1. Janakat, Malina Elizabeth. Synergistic Approach to Exploration of the Microstructure of Novel, Tunable Solvents for Reactions, Separations and Catalyst Recycle.

Degree: PhD, Chemical Engineering, 2006, Georgia Tech

Gas-expanded liquids (GXLs) are a new and benign class of pressure-tunable liquid solvents which show tremendous promise as the next sustainable processing medium. In order to realize the potential of GXLs fully, it is necessary to elucidate their cybotactic region and gain an understanding of where properties are different in the bulk and micro-scales and how local structure and order affect both reactions and separations. This work explores the cybotactic region of GXLs and probes the existence and implications of those differences. This study is started by exploring the cybotactic region of ambient liquid mixtures. Thermodynamic models based on intermolecular forces are used to predict the solubility of multi-functional solids in a variety of solvent mixtures.
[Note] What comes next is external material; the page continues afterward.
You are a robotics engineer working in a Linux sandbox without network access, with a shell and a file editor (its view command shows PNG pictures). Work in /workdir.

While this part does not lend any insight into GXLs directly, it acts as a stepping stone in both understanding the intermolecular forces that govern the cybotactic region and by opening the gateway to studying solid solubility in GXLs. The rest of the study focuses on the differences between bulk and local properties of GXLs. Different probes of polarity in the cybotactic region are compared and the solute dependence of the local structure is explored. Bulk transport properties are measured with different probes in an effort to see if molecular interactions play a role in governing diffusion processes in GXLs. Advisors/Committee Members: Dr. Charles A. Eckert (Committee Chair), Dr. Charles L. Liotta (Committee Co-Chair), Dr. Amyn Teja (Committee Member), Dr. Rigoberto Hernandez (Committee Member), Dr. William J. Koros (Committee Member).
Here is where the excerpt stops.